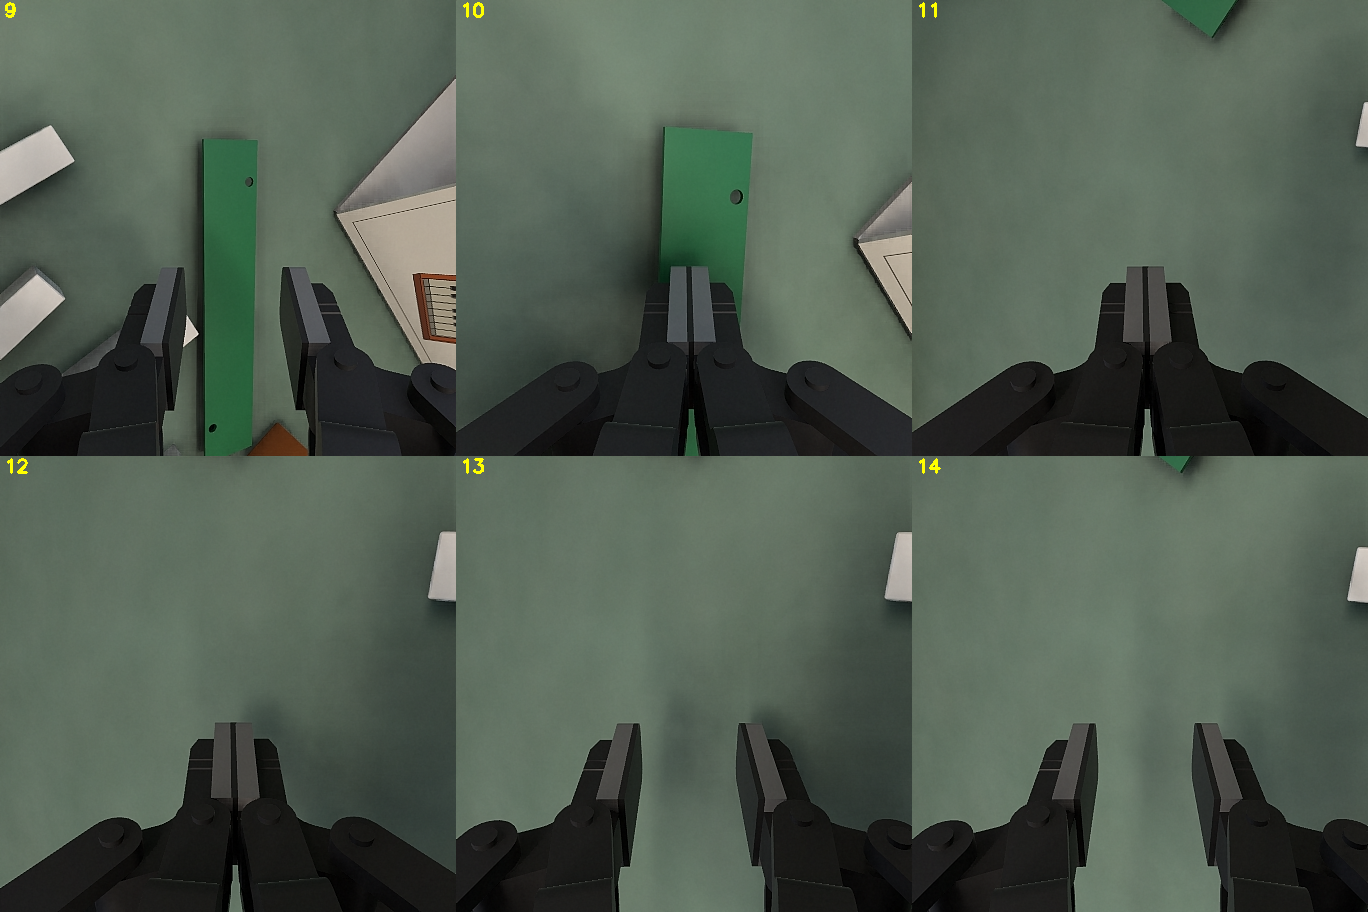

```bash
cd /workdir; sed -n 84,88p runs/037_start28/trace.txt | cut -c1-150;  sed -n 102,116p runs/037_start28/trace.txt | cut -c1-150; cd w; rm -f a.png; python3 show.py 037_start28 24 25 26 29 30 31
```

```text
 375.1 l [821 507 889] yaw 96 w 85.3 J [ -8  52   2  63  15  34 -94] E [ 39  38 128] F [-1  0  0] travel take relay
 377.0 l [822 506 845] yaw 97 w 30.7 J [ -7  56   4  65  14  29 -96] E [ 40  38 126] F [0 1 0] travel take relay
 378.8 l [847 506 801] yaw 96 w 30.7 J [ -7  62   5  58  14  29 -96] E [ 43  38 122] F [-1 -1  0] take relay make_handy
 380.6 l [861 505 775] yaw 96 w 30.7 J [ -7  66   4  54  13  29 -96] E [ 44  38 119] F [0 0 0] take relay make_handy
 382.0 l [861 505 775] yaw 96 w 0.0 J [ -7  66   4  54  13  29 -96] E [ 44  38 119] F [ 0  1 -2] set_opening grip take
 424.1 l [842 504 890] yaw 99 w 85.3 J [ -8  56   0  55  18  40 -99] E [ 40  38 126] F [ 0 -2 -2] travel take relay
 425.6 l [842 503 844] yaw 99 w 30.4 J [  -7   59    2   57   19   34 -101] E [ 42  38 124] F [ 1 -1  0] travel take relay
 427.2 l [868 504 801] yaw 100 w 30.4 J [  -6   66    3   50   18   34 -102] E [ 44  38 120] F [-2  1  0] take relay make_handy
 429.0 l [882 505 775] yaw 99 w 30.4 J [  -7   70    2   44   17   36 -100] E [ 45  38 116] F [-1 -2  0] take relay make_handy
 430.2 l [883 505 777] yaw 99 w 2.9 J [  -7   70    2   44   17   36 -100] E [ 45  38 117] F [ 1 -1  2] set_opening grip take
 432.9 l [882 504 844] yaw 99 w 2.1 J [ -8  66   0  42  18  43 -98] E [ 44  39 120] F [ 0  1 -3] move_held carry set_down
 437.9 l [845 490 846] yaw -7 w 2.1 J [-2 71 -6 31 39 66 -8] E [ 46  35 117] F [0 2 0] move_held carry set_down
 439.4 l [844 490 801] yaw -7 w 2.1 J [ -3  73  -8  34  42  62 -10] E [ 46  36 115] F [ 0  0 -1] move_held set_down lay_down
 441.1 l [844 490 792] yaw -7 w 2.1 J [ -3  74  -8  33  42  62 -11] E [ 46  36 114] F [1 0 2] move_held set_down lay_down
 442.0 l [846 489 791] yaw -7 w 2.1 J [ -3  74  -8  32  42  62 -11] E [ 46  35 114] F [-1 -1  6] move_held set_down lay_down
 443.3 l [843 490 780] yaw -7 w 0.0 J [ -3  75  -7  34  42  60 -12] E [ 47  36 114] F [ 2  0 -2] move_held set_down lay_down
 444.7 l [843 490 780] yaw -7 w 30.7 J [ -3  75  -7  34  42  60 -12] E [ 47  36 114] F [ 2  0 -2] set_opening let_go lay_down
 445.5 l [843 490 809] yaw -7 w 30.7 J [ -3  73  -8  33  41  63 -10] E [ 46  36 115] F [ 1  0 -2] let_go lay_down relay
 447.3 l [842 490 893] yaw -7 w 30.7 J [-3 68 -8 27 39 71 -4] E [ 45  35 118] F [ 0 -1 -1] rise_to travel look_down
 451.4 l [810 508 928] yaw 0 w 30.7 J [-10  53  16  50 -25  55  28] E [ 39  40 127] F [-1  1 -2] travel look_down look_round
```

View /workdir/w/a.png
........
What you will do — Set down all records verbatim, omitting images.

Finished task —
```bash
cd /workdir; sed -n 84,88p runs/037_start28/trace.txt | cut -c1-150;  sed -n 102,116p runs/037_start28/trace.txt | cut -c1-150; cd w; rm -f a.png; python3 show.py 037_start28 24 25 26 29 30 31
```

```text
 375.1 l [821 507 889] yaw 96 w 85.3 J [ -8  52   2  63  15  34 -94] E [ 39  38 128] F [-1  0  0] travel take relay
 377.0 l [822 506 845] yaw 97 w 30.7 J [ -7  56   4  65  14  29 -96] E [ 40  38 126] F [0 1 0] travel take relay
 378.8 l [847 506 801] yaw 96 w 30.7 J [ -7  62   5  58  14  29 -96] E [ 43  38 122] F [-1 -1  0] take relay make_handy
 380.6 l [861 505 775] yaw 96 w 30.7 J [ -7  66   4  54  13  29 -96] E [ 44  38 119] F [0 0 0] take relay make_handy
 382.0 l [861 505 775] yaw 96 w 0.0 J [ -7  66   4  54  13  29 -96] E [ 44  38 119] F [ 0  1 -2] set_opening grip take
 424.1 l [842 504 890] yaw 99 w 85.3 J [ -8  56   0  55  18  40 -99] E [ 40  38 126] F [ 0 -2 -2] travel take relay
 425.6 l [842 503 844] yaw 99 w 30.4 J [  -7   59    2   57   19   34 -101] E [ 42  38 124] F [ 1 -1  0] travel take relay
 427.2 l [868 504 801] yaw 100 w 30.4 J [  -6   66    3   50   18   34 -102] E [ 44  38 120] F [-2  1  0] take relay make_handy
 429.0 l [882 505 775] yaw 99 w 30.4 J [  -7   70    2   44   17   36 -100] E [ 45  38 116] F [-1 -2  0] take relay make_handy
 430.2 l [883 505 777] yaw 99 w 2.9 J [  -7   70    2   44   17   36 -100] E [ 45  38 117] F [ 1 -1  2] set_opening grip take
 432.9 l [882 504 844] yaw 99 w 2.1 J [ -8  66   0  42  18  43 -98] E [ 44  39 120] F [ 0  1 -3] move_held carry set_down
 437.9 l [845 490 846] yaw -7 w 2.1 J [-2 71 -6 31 39 66 -8] E [ 46  35 117] F [0 2 0] move_held carry set_down
 439.4 l [844 490 801] yaw -7 w 2.1 J [ -3  73  -8  34  42  62 -10] E [ 46  36 115] F [ 0  0 -1] move_held set_down lay_down
 441.1 l [844 490 792] yaw -7 w 2.1 J [ -3  74  -8  33  42  62 -11] E [ 46  36 114] F [1 0 2] move_held set_down lay_down
 442.0 l [846 489 791] yaw -7 w 2.1 J [ -3  74  -8  32  42  62 -11] E [ 46  35 114] F [-1 -1  6] move_held set_down lay_down
 443.3 l [843 490 780] yaw -7 w 0.0 J [ -3  75  -7  34  42  60 -12] E [ 47  36 114] F [ 2  0 -2] move_held set_down lay_down
 444.7 l [843 490 780] yaw -7 w 30.7 J [ -3  75  -7  34  42  60 -12] E [ 47  36 114] F [ 2  0 -2] set_opening let_go lay_down
 445.5 l [843 490 809] yaw -7 w 30.7 J [ -3  73  -8  33  41  63 -10] E [ 46  36 115] F [ 1  0 -2] let_go lay_down relay
 447.3 l [842 490 893] yaw -7 w 30.7 J [-3 68 -8 27 39 71 -4] E [ 45  35 118] F [ 0 -1 -1] rise_to travel look_down
 451.4 l [810 508 928] yaw 0 w 30.7 J [-10  53  16  50 -25  55  28] E [ 39  40 127] F [-1  1 -2] travel look_down look_round
```

View /workdir/w/a.png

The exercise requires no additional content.